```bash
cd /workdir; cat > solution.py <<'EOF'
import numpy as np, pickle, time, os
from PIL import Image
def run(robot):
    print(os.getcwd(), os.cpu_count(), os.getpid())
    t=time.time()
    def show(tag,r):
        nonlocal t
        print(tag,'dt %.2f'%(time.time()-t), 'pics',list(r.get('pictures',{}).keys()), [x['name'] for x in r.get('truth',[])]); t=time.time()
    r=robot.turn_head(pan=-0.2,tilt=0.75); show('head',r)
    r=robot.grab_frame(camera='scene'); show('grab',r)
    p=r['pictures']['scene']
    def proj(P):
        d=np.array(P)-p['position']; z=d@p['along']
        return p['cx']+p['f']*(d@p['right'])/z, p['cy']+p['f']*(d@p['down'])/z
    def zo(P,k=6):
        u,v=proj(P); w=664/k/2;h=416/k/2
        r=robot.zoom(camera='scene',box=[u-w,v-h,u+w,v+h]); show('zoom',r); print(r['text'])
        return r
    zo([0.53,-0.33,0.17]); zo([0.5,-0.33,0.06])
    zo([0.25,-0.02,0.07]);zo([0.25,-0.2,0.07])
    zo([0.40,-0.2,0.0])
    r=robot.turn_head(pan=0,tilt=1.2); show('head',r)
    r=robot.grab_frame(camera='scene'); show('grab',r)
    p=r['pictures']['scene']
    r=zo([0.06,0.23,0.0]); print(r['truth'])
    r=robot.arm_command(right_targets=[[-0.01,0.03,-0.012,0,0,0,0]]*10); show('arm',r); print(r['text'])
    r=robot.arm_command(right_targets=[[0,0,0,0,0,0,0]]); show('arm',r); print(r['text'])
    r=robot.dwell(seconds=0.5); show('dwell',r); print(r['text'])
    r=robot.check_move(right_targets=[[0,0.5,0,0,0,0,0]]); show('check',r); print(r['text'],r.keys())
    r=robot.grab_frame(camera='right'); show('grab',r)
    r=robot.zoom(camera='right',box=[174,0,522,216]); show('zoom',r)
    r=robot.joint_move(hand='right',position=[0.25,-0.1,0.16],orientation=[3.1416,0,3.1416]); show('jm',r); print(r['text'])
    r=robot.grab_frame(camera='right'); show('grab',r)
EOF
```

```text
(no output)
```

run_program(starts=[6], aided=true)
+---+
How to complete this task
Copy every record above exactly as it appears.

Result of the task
```bash
cd /workdir; cat > solution.py <<'EOF'
import numpy as np, pickle, time, os
from PIL import Image
def run(robot):
    print(os.getcwd(), os.cpu_count(), os.getpid())
    t=time.time()
    def show(tag,r):
        nonlocal t
        print(tag,'dt %.2f'%(time.time()-t), 'pics',list(r.get('pictures',{}).keys()), [x['name'] for x in r.get('truth',[])]); t=time.time()
    r=robot.turn_head(pan=-0.2,tilt=0.75); show('head',r)
    r=robot.grab_frame(camera='scene'); show('grab',r)
    p=r['pictures']['scene']
    def proj(P):
        d=np.array(P)-p['position']; z=d@p['along']
        return p['cx']+p['f']*(d@p['right'])/z, p['cy']+p['f']*(d@p['down'])/z
    def zo(P,k=6):
        u,v=proj(P); w=664/k/2;h=416/k/2
        r=robot.zoom(camera='scene',box=[u-w,v-h,u+w,v+h]); show('zoom',r); print(r['text'])
        return r
    zo([0.53,-0.33,0.17]); zo([0.5,-0.33,0.06])
    zo([0.25,-0.02,0.07]);zo([0.25,-0.2,0.07])
    zo([0.40,-0.2,0.0])
    r=robot.turn_head(pan=0,tilt=1.2); show('head',r)
    r=robot.grab_frame(camera='scene'); show('grab',r)
    p=r['pictures']['scene']
    r=zo([0.06,0.23,0.0]); print(r['truth'])
    r=robot.arm_command(right_targets=[[-0.01,0.03,-0.012,0,0,0,0]]*10); show('arm',r); print(r['text'])
    r=robot.arm_command(right_targets=[[0,0,0,0,0,0,0]]); show('arm',r); print(r['text'])
    r=robot.dwell(seconds=0.5); show('dwell',r); print(r['text'])
    r=robot.check_move(right_targets=[[0,0.5,0,0,0,0,0]]); show('check',r); print(r['text'],r.keys())
    r=robot.grab_frame(camera='right'); show('grab',r)
    r=robot.zoom(camera='right',box=[174,0,522,216]); show('zoom',r)
    r=robot.joint_move(hand='right',position=[0.25,-0.1,0.16],orientation=[3.1416,0,3.1416]); show('jm',r); print(r['text'])
    r=robot.grab_frame(camera='right'); show('grab',r)
EOF
```

```text
(no output)
```

run_program(starts=[6], aided=true)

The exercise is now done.